Le nuage de mots les plus cités sur Generation-quoi (Capture d’écran)

Lorsque l’on analyse le nuage de mots tirés du site, les termes qui reviennent le plus sont : « sacrifiée », « perdue », « désenchantée » et « désabusée ». Un ensemble qui rappelle étrangement les slogans de Génération identitaire et la rhétorique du Printemps français, la frange la plus radicale de l’opposition à la loi Taubira.

Joint au téléphone, Damien Rieu, le porte-parole de Génération identitaire, jure qu’il n’y a pas eu « d’opération organisée ». Même s’il admet avoir relayé cette enquête.
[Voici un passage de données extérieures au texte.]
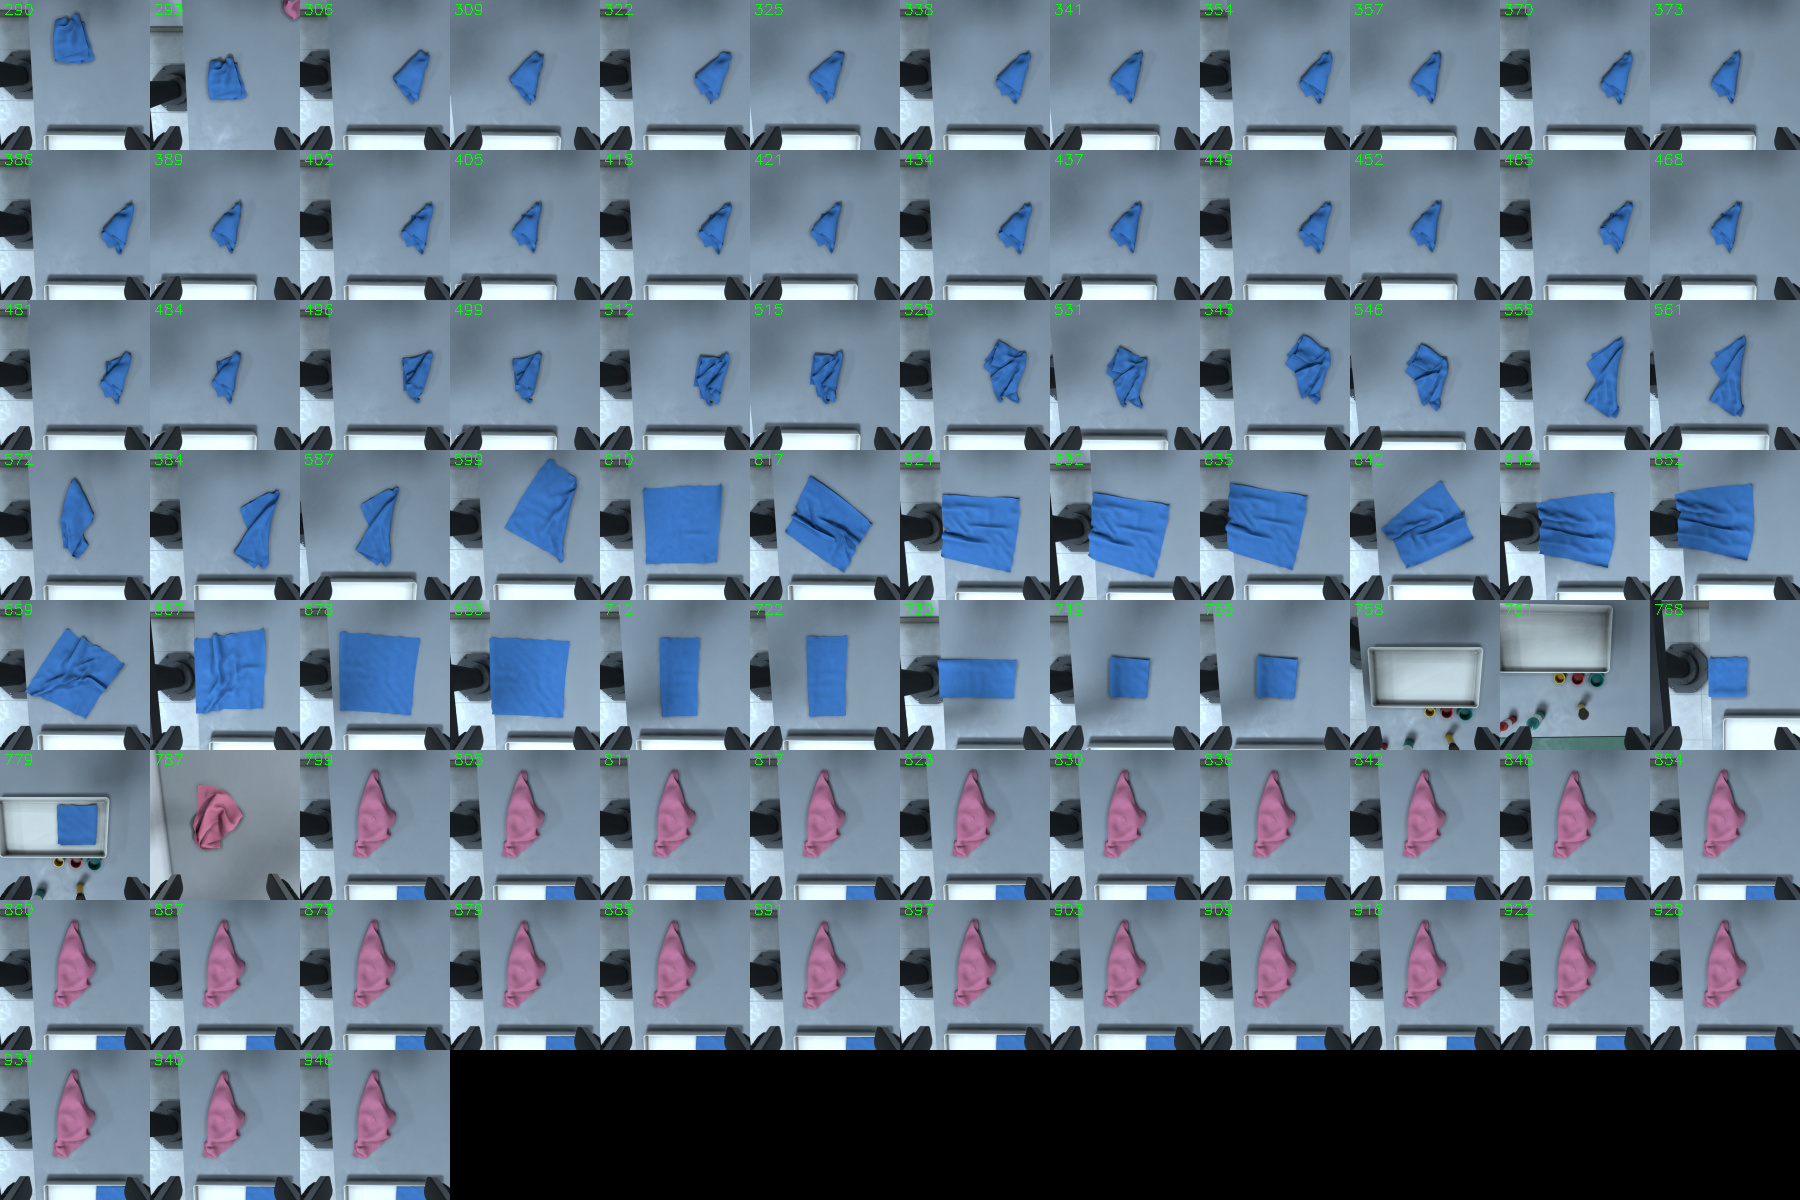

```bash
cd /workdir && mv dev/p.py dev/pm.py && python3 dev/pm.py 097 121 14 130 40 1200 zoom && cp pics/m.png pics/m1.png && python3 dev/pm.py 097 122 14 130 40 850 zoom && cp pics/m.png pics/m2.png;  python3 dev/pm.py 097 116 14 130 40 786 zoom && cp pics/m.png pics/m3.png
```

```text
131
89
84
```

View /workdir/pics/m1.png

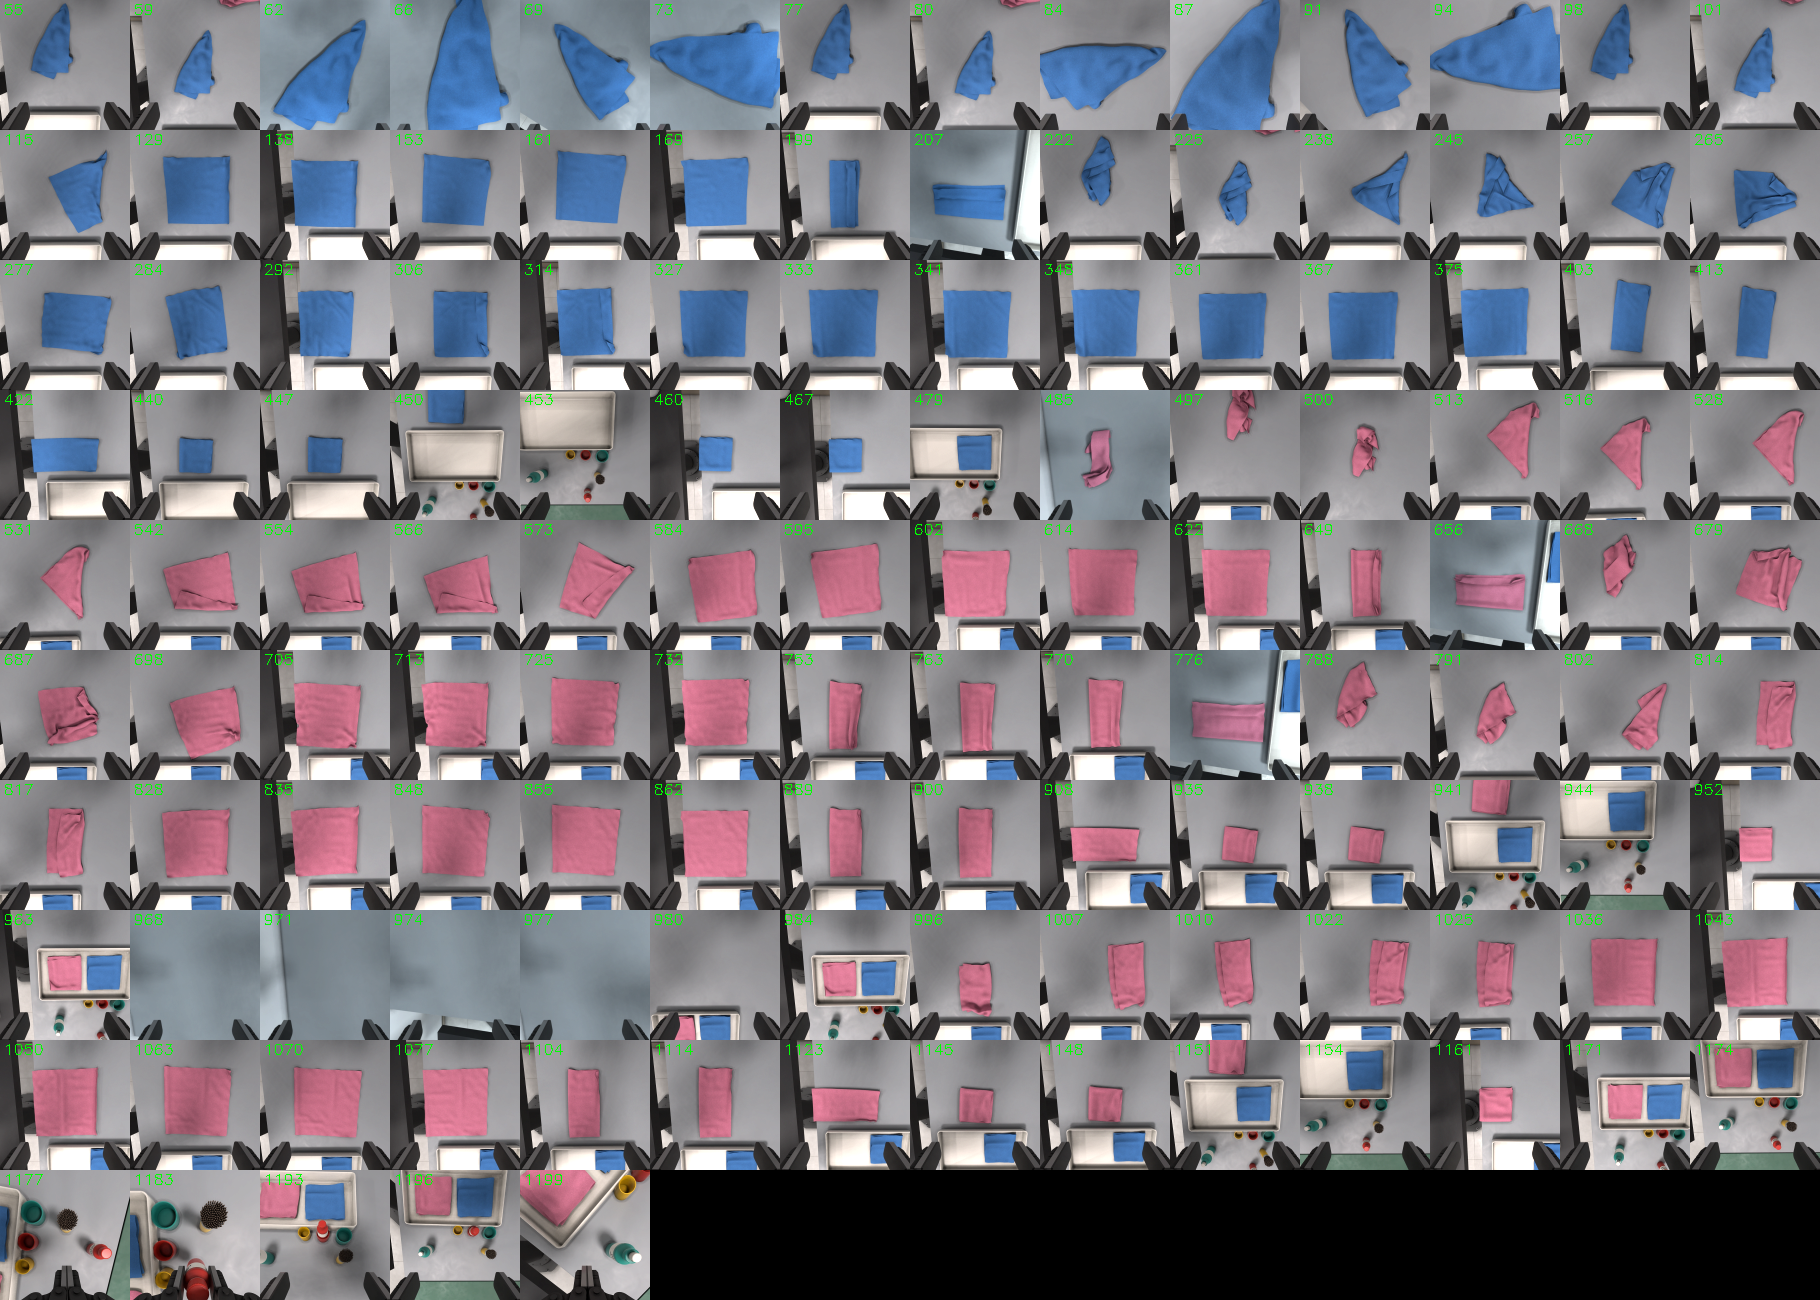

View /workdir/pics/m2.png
Pour lui, les résultats de Generation-quoi, comme les torrents de commentaires houleux, ne font que refléter les inquiétudes des 18-34 ans :

« C’est la réalité qui crée ces mouvements, pas la réussite de notre communication. C’est une erreur de considérer que ce phénomène est artificiel, entretenu par des armées de personnes qui postent des commentaires. On le voit avec la page du bijoutier de Nice. Les médias font croire que tout cela est gonflé artificiellement alors qu’en réalité, la mobilisation est réelle. »

Il reconnaît tout de même que la page Facebook de son mouvement (25 000 « likes ») et le site FdeSouche agissent comme des « entonnoirs », renvoyant les internautes très remontés vers les sites d’où proviennent les articles cités.

Exemple : au moment où j’écris ces lignes, une vingtaine de personnes sont arrivées sur le témoignage publié sur Rue89 « A 20 ans, j’ai commis un viol. Méritais-je d’être abattu ? » depuis le site FdeSouche, qui traite de « l’immigration ou [du] racisme antiblancs ».